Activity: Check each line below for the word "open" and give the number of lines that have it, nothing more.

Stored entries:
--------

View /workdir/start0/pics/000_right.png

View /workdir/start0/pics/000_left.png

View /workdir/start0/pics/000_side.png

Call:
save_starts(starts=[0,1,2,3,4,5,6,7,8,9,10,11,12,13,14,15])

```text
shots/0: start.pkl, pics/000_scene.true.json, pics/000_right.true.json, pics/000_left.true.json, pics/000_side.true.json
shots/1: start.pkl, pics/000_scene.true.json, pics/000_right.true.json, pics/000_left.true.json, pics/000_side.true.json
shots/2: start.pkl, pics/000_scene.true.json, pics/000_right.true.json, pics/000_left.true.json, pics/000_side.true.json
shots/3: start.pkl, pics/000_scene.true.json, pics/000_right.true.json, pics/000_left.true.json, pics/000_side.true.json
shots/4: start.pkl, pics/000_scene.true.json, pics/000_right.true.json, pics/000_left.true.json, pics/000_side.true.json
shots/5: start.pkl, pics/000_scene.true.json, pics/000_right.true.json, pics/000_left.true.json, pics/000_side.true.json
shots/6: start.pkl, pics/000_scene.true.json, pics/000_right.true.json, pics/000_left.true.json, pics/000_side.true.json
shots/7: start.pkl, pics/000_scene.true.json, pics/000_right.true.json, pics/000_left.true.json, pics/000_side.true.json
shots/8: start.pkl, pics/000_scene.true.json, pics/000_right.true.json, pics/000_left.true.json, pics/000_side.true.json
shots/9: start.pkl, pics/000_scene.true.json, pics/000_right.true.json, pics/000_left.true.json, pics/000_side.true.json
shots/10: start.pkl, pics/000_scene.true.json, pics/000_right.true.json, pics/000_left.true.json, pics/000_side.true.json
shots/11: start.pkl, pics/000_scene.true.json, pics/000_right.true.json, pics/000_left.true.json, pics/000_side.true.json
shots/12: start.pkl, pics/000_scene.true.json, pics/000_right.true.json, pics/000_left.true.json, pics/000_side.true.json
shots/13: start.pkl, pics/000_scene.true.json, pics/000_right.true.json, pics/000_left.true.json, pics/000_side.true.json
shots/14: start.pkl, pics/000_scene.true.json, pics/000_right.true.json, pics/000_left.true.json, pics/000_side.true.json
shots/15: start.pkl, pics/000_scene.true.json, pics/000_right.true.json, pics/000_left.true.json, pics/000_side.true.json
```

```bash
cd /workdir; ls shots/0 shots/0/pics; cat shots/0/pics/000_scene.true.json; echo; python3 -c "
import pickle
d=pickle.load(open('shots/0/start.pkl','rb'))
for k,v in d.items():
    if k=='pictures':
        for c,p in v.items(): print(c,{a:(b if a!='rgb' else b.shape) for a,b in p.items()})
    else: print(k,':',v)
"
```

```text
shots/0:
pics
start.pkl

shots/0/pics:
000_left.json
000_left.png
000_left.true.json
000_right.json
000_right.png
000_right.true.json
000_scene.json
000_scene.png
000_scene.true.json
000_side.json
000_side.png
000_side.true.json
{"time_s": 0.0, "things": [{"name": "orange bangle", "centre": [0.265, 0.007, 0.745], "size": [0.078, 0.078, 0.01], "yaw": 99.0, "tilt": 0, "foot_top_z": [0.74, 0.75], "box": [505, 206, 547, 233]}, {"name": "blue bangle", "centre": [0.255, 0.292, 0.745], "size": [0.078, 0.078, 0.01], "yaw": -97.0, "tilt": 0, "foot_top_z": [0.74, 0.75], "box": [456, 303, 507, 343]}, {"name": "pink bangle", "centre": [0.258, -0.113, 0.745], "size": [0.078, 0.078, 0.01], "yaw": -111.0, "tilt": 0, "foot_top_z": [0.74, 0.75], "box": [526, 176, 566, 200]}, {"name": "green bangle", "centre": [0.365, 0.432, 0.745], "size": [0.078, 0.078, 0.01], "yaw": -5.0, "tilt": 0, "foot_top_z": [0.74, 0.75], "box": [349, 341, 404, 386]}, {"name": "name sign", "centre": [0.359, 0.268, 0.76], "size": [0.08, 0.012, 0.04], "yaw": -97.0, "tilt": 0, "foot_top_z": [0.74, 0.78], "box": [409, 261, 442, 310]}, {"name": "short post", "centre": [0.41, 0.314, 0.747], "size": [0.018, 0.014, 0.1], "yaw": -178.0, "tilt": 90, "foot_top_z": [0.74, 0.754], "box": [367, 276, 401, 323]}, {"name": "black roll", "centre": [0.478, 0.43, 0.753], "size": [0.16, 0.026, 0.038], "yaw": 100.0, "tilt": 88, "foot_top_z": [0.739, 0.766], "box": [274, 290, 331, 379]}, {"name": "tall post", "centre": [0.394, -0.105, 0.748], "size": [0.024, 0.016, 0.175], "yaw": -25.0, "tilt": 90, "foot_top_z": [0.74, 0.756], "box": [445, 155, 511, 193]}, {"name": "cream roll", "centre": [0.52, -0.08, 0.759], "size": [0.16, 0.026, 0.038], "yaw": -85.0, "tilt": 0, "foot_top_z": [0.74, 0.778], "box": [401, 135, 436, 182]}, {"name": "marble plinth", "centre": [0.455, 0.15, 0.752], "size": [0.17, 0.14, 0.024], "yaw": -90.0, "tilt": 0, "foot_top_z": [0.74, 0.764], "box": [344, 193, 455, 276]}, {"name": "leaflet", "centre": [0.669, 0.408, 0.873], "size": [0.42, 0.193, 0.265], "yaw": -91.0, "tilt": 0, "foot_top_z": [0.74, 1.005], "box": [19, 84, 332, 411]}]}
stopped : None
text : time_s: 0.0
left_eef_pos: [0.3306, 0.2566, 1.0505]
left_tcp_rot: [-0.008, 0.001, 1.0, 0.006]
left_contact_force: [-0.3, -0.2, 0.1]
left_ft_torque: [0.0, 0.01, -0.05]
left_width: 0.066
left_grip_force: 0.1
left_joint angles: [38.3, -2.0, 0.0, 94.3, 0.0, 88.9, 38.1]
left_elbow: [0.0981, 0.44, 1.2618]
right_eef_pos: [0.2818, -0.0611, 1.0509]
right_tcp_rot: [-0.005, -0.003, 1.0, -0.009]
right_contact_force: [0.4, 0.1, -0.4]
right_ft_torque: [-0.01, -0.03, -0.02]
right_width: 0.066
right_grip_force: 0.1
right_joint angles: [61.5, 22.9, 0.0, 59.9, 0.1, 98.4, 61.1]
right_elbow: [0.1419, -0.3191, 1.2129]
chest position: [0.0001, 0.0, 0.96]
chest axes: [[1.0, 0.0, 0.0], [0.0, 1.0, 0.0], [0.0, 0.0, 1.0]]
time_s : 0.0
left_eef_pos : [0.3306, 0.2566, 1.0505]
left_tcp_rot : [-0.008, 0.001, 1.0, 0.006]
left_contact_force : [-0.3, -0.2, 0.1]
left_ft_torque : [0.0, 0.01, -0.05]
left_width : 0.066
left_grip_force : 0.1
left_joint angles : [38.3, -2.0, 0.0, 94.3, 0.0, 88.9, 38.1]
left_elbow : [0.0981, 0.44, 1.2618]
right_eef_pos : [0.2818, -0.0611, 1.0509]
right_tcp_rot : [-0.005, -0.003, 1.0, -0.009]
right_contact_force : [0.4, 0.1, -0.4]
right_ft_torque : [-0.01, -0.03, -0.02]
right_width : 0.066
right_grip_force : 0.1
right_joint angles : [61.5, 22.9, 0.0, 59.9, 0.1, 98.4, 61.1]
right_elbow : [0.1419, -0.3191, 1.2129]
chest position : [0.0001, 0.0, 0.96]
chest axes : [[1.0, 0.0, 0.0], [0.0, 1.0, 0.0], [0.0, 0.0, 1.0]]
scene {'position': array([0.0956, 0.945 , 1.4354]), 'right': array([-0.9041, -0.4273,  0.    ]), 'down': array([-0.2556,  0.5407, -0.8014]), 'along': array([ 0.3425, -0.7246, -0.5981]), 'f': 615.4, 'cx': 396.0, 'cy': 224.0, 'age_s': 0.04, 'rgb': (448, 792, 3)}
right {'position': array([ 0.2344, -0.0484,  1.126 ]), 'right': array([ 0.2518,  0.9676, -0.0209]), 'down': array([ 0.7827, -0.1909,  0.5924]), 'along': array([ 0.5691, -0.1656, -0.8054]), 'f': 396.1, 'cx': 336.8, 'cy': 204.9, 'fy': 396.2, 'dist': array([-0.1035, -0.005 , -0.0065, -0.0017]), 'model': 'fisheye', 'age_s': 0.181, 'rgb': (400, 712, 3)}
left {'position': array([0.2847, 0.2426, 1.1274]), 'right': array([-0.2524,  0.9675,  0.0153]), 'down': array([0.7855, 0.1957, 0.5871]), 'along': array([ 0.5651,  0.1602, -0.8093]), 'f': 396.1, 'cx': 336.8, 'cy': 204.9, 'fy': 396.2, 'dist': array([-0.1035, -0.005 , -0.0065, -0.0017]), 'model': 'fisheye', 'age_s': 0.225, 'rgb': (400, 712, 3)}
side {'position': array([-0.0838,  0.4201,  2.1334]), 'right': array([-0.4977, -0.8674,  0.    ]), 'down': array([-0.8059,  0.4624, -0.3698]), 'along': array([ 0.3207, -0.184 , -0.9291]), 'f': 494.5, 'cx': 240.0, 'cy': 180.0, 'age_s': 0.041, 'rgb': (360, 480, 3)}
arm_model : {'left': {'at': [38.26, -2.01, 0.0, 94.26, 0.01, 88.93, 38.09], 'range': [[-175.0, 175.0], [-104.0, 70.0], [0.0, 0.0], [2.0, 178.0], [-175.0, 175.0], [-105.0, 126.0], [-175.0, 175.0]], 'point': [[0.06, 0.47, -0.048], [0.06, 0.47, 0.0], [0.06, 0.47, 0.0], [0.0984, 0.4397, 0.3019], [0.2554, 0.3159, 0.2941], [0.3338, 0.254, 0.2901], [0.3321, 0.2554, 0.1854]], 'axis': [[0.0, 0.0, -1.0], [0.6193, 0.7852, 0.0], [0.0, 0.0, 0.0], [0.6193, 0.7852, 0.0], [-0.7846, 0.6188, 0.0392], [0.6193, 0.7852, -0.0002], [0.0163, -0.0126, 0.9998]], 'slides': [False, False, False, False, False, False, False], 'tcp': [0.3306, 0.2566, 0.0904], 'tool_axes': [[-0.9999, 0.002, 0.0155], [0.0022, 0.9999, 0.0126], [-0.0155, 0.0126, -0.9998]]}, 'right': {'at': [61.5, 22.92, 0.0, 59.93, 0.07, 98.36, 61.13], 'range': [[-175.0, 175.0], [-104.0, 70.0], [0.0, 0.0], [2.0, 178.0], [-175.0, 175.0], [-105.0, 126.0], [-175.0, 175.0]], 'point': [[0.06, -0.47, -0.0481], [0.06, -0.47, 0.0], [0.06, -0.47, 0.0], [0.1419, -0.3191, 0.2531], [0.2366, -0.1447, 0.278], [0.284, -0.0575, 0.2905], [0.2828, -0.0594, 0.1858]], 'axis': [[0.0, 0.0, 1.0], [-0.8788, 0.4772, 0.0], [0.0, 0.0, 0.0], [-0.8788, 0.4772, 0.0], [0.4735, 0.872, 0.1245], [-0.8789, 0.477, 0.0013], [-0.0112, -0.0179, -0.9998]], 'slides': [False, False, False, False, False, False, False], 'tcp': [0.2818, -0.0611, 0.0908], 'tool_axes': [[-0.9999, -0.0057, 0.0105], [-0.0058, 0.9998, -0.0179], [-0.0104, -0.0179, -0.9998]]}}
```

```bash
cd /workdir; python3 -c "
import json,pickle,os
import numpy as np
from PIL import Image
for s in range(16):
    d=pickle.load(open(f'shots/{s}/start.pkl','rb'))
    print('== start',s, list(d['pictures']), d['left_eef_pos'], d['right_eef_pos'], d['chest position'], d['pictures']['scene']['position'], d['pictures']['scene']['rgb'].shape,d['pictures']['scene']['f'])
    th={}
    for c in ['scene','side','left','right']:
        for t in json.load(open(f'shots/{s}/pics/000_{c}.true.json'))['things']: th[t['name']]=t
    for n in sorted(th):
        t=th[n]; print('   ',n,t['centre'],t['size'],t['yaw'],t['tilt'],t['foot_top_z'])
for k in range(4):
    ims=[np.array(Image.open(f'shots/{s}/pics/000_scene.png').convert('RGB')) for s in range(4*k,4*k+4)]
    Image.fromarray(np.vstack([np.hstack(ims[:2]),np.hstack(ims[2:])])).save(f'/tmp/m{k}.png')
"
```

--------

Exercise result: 4